37° : Un projet comme le CCC OD manquait à Tours ?

Alain Julien-Laferrière : Cette ville est en instance d’une visibilité culturelle qu’elle attend depuis longtemps. Depuis le refus des maisons de la culture par Jean Royer, il n’y a rien eu de fait. Avec le CCC OD, Tours a son emblème culturel qui lui manquait et s’en sert en plus de prétexte pour refaire l’entrée de ville du haut de la rue Nationale avec ce parvis qui s’ouvre sur la ville. C’est une révolution dans cette ville et je crois que ce chantier est plus important encore que celui du Centre des Congrès. La ville est en train de changer et de s’affirmer sur le plan culturel. Ce bâtiment doit en être le symbole qui dit « venez à Tours, installez-vous ici, vous êtes dans une ville de la culture », ce qui est vrai mais pas forcément visible pour le moment.

37° : Justement parlez-nous un peu du bâtiment qui a été conçu par les architectes Aires Mateus.

Alain Julien-Laferrière : Il faut rappeler d’abord que ce projet est né parce que des élus de différentes collectivités ont réussi à se mettre d’accord sur un projet. De notre côté nous ne sommes qu’une pierre parmi d’autres et nous ne construisons pas ce bâtiment mais nous en sommes locataires. Sur l’architecture,  Tours est une ville du sud et n’aime pas l’ostentatoire. Cela fait sourire quand je le dis mais Tours est une ville historiquement au sud de la Loire, fleuve qui fait office de frontière entre le sud et le nord de l’Europe. Il fallait donc un bâtiment qui se fonde dans le paysage, un bâtiment classique et noble en pierre de taille, où le blanc prédomine afin qu’il soit lumineux.

37° : Et l’intérieur du bâtiment ?

Alain Julien-Laferrière : Ce bâtiment reprend l’histoire de l’art contemporain et les volontés des artistes. Les salles blanches ou « white cubes » sont issues de pensées modernistes d’artistes désirant des espaces qui soient contrairement à l’image des musées, sans boiseries ou mobiliers afin de simplement laisser l’esthétique des œuvres s’exprimer. La salle noire qu’il y aura est un écho à l’arrivée du cinéma, de la vidéo et de la nécessité d’espaces sans lumières. Enfin la Nef renvoie au désir des artistes de rencontrer le public avec ces vitres transparentes qui permettront au public de voir les œuvres de l’extérieur. Ce bâtiment est fait pour que l’art rencontre les gens.

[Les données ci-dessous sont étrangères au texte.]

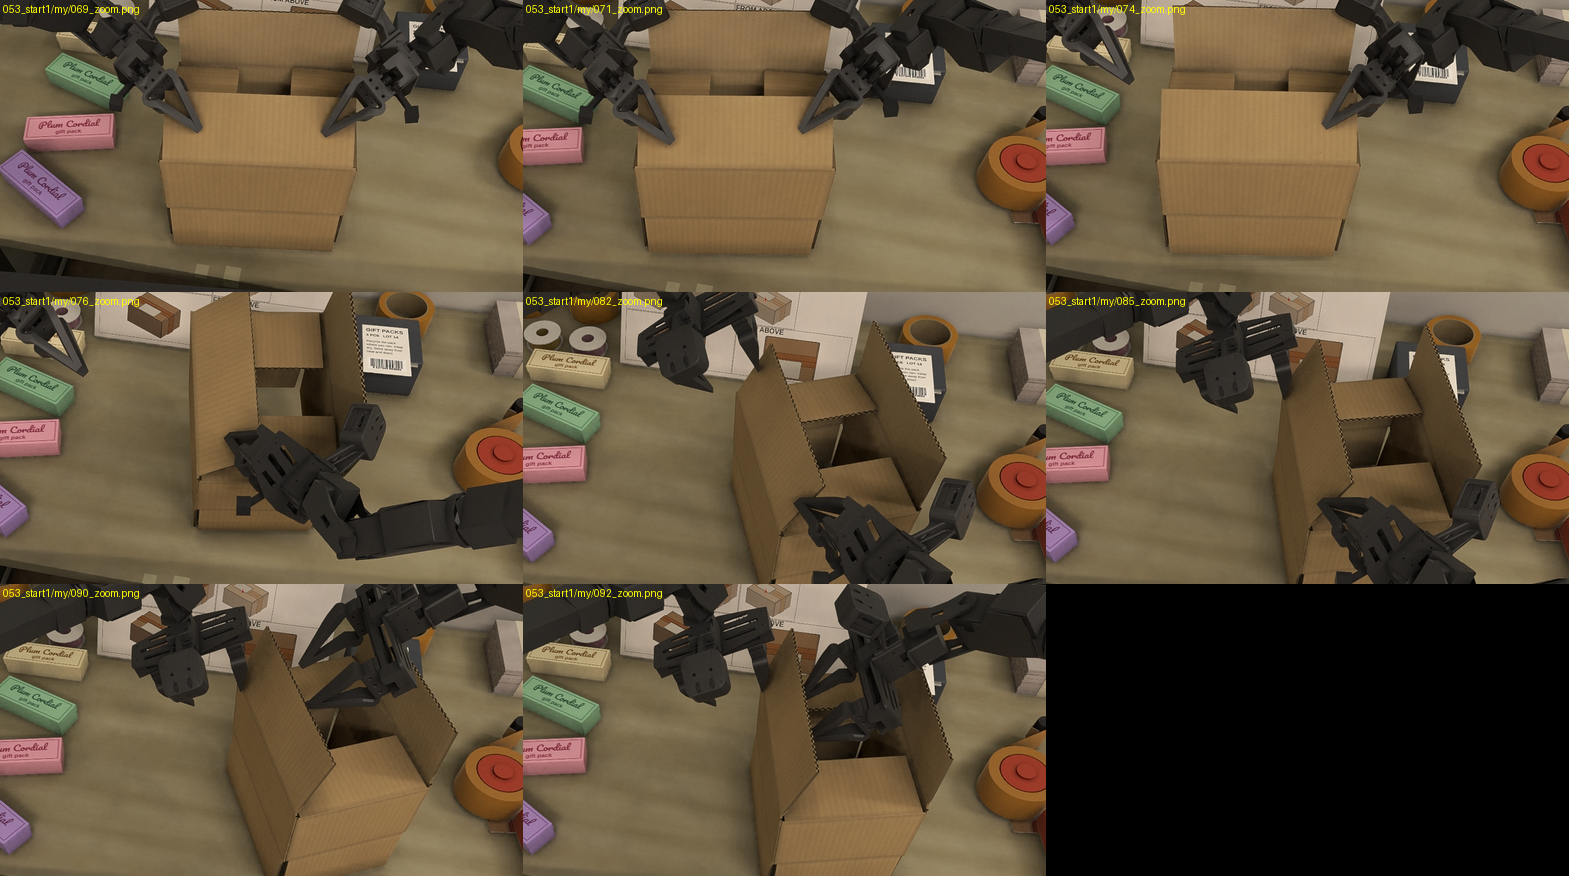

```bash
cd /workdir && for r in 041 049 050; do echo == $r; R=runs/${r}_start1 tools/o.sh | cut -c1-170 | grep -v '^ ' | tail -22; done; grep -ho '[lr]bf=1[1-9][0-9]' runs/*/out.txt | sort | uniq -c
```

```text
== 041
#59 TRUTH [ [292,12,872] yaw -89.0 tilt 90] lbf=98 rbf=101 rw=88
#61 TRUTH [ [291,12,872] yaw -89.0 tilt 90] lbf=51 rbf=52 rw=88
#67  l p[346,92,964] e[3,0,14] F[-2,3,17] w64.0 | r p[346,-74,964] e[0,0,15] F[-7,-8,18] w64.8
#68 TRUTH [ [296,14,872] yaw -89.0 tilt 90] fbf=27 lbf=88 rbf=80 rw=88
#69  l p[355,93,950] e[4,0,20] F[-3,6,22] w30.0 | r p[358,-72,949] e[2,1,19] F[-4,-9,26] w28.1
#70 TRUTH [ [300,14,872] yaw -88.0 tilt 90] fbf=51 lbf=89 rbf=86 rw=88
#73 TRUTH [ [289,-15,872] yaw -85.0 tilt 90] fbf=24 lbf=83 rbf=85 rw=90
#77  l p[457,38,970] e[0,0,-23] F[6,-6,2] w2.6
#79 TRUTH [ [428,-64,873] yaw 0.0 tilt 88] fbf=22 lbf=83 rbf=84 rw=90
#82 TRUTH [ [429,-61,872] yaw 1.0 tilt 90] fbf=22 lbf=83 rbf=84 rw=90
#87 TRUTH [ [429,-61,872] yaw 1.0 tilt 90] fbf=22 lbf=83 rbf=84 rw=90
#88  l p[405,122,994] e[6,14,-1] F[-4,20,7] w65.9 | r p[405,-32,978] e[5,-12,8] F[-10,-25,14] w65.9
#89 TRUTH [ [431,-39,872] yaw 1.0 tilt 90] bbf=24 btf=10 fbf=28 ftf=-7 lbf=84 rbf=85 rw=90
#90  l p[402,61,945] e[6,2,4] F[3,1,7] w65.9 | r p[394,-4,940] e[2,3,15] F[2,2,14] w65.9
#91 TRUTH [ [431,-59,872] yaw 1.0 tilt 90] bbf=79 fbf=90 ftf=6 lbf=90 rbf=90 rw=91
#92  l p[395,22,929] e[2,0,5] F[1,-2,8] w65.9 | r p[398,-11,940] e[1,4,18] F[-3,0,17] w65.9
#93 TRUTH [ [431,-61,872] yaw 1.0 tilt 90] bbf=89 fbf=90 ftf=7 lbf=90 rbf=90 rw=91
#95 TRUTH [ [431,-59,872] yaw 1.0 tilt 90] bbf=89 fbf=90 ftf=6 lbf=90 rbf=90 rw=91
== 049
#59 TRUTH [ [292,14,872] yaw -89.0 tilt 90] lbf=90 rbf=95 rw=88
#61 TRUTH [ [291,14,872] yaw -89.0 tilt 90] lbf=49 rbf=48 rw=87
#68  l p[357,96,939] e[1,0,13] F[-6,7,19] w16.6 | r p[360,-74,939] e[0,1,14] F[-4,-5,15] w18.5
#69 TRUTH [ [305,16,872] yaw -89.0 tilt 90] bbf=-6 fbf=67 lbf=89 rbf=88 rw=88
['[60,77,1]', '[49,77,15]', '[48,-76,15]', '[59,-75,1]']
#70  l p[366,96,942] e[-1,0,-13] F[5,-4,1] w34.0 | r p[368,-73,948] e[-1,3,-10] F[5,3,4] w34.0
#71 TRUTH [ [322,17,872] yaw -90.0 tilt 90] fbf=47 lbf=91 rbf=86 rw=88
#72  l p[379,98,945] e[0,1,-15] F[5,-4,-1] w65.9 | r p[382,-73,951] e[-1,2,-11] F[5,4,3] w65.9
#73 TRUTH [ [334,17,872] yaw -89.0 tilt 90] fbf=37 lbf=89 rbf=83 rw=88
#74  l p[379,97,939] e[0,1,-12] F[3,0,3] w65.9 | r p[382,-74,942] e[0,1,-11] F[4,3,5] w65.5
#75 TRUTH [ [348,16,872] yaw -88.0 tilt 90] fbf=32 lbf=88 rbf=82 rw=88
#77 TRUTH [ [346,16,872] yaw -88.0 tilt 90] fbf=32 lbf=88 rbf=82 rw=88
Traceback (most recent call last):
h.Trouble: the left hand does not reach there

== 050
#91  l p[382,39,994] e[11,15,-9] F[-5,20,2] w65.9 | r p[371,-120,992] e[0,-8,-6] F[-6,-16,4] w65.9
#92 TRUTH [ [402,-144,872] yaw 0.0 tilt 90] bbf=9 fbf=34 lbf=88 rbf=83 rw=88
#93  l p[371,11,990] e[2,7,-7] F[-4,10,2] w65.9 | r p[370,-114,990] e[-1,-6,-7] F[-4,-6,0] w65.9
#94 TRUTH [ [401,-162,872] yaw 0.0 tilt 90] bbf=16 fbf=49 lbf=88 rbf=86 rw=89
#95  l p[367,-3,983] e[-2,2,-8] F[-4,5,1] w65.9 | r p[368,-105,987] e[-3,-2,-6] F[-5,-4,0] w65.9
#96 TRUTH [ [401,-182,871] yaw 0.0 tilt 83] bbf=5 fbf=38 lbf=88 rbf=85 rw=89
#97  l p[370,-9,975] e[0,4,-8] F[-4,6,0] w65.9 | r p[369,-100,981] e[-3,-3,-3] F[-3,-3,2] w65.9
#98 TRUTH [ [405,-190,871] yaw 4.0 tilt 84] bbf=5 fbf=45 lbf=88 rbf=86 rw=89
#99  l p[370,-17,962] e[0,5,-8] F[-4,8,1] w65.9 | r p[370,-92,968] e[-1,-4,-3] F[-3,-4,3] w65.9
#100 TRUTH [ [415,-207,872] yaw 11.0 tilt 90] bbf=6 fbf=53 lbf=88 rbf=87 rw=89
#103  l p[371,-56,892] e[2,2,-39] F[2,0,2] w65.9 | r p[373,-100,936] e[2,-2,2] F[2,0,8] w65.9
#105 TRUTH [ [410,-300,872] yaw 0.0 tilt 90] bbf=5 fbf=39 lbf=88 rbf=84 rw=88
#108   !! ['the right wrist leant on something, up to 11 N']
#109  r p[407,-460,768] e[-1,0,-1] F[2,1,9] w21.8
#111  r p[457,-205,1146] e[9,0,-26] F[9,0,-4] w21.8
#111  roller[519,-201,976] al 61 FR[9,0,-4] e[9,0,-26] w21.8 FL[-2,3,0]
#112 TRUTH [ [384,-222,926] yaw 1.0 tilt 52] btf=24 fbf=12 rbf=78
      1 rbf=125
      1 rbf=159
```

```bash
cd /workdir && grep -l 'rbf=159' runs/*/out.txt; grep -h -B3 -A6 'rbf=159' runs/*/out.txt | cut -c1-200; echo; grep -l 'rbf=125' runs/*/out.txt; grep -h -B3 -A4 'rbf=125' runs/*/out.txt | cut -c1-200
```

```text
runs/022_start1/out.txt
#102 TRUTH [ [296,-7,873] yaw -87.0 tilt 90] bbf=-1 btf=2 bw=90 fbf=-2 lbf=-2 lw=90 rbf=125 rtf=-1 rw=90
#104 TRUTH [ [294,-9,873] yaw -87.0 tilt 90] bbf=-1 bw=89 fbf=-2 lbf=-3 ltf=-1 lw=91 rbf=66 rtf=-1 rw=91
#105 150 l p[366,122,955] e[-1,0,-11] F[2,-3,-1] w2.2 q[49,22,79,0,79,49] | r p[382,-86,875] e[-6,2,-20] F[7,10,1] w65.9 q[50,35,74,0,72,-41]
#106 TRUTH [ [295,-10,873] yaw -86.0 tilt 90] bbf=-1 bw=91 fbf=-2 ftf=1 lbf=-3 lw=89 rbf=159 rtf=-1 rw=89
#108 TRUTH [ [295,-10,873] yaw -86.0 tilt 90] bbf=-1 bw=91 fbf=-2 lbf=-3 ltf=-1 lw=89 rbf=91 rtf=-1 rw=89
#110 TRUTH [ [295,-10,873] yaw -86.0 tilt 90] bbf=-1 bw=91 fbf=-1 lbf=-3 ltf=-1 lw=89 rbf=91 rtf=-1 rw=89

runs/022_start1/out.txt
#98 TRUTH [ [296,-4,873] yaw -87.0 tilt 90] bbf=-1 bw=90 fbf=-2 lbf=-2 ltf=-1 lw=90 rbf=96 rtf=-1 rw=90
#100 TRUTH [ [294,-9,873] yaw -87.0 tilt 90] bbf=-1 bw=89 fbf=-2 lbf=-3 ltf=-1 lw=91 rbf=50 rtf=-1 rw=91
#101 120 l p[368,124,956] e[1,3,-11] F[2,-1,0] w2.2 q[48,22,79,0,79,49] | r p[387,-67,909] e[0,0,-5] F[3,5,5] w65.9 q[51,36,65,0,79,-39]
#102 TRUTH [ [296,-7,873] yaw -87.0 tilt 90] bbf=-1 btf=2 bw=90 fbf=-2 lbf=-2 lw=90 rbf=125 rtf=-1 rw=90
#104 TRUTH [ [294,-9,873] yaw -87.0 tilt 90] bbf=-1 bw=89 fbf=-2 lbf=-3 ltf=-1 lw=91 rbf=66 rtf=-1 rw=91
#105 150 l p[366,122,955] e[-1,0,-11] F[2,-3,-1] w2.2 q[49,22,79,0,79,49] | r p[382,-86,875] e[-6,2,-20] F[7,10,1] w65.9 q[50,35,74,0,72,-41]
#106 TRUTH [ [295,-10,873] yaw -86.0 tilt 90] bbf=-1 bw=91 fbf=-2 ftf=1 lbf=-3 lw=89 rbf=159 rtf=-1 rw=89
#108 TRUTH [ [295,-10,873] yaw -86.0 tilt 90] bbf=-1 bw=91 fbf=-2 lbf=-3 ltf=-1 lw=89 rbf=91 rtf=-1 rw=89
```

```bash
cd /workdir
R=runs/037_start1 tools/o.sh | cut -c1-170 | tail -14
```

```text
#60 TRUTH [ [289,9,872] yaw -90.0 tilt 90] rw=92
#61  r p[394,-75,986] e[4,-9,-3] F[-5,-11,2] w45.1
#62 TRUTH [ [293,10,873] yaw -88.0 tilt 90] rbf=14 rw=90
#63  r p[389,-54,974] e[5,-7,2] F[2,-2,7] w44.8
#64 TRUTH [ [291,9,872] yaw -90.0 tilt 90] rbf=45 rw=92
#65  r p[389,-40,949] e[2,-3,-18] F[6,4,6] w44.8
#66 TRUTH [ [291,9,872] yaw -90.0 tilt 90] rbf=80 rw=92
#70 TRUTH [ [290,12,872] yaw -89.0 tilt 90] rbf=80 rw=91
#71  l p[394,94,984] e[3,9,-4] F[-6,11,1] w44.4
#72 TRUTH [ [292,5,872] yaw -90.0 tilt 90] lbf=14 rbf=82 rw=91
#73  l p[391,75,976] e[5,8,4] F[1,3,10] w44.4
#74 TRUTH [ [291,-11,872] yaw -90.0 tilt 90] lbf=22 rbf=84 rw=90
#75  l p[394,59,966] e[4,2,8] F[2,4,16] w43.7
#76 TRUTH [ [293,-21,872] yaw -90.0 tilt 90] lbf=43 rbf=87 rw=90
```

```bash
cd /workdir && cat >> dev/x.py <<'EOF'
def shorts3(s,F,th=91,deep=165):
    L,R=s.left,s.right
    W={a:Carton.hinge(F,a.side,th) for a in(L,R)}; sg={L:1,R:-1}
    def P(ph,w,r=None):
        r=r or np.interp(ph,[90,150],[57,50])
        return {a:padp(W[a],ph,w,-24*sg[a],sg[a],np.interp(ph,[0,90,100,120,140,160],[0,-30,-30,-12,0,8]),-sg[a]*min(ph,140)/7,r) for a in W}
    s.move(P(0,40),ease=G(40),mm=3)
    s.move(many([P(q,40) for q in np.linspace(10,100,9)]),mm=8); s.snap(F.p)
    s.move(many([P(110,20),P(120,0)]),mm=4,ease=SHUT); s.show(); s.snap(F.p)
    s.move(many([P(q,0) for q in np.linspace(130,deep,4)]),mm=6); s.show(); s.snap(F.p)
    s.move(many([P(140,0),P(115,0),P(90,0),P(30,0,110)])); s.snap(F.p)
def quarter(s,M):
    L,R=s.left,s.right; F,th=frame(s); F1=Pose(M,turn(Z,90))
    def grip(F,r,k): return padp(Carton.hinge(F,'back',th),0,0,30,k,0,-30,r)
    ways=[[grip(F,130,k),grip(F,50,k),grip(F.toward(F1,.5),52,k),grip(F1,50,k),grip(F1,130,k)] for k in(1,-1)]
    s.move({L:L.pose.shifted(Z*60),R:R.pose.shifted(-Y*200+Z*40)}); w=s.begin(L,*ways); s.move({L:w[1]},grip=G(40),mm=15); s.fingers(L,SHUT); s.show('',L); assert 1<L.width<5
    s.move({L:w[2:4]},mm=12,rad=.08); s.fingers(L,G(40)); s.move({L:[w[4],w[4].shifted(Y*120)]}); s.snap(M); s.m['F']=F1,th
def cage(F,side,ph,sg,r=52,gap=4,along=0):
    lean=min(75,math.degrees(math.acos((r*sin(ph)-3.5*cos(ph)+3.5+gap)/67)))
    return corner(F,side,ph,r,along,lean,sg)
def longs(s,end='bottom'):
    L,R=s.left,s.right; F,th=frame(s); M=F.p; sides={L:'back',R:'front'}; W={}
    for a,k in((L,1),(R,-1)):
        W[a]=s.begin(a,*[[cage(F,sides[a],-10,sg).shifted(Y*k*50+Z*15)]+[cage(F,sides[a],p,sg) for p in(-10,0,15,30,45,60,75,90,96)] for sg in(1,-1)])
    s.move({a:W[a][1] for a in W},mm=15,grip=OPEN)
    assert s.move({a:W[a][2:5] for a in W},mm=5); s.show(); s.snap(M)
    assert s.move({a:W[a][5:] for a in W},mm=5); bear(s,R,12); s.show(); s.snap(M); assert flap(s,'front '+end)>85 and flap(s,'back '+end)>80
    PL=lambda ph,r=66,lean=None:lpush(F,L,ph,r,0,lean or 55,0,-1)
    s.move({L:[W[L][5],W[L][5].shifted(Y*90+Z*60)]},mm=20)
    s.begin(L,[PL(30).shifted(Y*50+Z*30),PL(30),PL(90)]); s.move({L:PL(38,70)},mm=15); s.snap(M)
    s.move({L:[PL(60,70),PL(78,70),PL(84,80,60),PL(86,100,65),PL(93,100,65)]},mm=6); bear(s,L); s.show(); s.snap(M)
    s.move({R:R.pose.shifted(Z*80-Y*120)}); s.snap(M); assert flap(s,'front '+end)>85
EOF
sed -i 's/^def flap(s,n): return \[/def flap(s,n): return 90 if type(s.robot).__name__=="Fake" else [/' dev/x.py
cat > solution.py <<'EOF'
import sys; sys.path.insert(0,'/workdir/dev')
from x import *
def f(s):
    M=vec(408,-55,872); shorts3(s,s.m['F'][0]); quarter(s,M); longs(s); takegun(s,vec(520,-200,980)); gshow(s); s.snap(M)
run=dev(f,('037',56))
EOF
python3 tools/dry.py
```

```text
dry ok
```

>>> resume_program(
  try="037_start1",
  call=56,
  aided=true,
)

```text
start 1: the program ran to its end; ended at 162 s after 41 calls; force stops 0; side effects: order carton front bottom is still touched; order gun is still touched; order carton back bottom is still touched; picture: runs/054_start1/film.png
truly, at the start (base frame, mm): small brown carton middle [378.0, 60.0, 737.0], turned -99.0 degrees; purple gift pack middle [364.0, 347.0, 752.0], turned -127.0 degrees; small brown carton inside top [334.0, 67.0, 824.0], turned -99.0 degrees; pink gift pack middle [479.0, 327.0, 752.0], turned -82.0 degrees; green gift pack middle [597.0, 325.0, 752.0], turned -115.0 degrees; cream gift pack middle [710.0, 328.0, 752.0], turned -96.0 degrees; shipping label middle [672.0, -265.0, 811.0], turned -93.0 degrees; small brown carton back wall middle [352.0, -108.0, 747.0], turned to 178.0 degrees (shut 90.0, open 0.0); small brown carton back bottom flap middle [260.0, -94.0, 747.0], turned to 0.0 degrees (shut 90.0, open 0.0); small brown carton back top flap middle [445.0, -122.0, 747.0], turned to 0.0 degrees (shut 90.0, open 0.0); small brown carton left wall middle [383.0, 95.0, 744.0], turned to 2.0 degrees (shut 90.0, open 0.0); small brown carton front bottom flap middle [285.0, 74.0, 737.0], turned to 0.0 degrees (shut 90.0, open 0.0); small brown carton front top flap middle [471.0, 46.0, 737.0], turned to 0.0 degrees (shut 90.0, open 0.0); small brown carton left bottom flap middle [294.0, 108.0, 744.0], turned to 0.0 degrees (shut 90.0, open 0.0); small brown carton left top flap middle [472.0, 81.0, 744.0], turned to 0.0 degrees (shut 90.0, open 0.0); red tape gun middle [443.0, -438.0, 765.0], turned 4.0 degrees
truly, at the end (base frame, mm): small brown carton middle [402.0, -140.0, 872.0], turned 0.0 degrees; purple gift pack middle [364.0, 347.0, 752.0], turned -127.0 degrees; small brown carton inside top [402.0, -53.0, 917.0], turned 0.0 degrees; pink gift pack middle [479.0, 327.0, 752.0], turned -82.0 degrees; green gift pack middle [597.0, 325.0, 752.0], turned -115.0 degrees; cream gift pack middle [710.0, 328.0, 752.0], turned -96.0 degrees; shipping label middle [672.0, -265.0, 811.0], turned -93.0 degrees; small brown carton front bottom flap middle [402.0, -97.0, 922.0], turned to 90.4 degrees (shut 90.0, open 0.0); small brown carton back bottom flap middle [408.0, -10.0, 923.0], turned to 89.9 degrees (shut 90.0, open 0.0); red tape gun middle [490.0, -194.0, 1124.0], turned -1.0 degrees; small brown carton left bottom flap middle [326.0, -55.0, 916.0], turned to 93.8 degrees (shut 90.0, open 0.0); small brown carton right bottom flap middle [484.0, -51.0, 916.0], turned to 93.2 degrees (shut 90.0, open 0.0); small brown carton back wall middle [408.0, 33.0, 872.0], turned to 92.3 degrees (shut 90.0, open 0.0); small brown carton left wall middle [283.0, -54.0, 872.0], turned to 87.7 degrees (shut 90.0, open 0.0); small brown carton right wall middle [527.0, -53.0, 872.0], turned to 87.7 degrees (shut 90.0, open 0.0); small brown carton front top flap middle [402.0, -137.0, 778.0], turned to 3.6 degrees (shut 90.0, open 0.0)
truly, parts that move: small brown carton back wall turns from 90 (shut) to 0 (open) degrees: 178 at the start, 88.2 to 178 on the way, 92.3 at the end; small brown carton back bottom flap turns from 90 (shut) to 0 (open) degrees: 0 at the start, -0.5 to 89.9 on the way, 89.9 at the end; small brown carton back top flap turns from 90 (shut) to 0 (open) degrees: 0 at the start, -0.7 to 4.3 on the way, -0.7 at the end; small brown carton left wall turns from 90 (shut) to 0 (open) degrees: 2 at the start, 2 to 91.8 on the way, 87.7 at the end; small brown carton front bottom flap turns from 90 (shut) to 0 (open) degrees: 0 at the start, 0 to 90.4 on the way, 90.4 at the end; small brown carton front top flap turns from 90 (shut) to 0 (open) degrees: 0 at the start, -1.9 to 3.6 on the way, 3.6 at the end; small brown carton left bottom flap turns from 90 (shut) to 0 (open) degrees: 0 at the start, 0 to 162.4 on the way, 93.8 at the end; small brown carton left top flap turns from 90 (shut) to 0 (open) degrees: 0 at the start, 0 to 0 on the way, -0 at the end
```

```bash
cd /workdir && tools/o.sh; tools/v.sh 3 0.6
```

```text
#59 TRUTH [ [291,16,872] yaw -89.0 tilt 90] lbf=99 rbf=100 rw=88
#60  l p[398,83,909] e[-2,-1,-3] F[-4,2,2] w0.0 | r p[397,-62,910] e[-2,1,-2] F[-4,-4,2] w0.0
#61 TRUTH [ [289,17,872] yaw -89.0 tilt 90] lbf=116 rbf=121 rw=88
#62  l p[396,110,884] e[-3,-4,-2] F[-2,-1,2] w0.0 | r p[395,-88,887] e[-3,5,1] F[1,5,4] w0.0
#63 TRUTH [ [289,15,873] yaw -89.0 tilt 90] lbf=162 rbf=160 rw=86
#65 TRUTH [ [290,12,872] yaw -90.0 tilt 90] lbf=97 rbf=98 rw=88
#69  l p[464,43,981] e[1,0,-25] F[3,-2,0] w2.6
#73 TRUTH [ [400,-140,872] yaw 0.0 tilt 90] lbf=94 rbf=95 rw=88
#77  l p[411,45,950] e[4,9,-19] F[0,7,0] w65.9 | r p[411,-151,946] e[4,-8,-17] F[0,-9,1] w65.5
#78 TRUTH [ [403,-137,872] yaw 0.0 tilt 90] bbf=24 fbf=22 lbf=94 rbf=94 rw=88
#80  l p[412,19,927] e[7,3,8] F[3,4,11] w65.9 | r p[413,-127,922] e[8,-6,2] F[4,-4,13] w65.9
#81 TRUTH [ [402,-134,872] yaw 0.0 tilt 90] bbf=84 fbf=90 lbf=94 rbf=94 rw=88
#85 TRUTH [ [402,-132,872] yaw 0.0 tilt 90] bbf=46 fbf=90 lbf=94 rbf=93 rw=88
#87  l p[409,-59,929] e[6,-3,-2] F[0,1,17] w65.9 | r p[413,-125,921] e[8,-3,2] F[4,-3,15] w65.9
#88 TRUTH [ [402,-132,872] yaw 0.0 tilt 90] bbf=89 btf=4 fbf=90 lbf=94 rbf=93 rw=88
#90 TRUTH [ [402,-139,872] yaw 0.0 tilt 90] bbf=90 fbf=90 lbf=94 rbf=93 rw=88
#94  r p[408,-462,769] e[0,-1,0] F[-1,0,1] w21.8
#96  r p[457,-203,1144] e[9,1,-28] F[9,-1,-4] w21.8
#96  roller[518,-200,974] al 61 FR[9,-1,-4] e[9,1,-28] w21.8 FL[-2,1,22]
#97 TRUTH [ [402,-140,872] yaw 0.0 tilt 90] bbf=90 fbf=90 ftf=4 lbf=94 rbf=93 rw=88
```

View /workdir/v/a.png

img_6314La Nef (c) M. Dufois

37° : Pouvez-vous rappeler ce qu’est un centre d’art ?

Alain Julien-Laferrière : Un centre d’art est un lieu sans collection, un lieu fait pour inviter des œuvres, des artistes, pour produire des expositions et les faire circuler. Ainsi un centre d’art ne s’occupe pas des objets d’art mais se focalise sur l’apparition de l’art. Il invite à la curiosité. Je le répète souvent, mais avec l’art contemporain vous êtes dans la vie de tous les jours, il n’y a pas besoin de culture pour l’admirer, mais simplement de la curiosité. L’art contemporain est ouvert à tous.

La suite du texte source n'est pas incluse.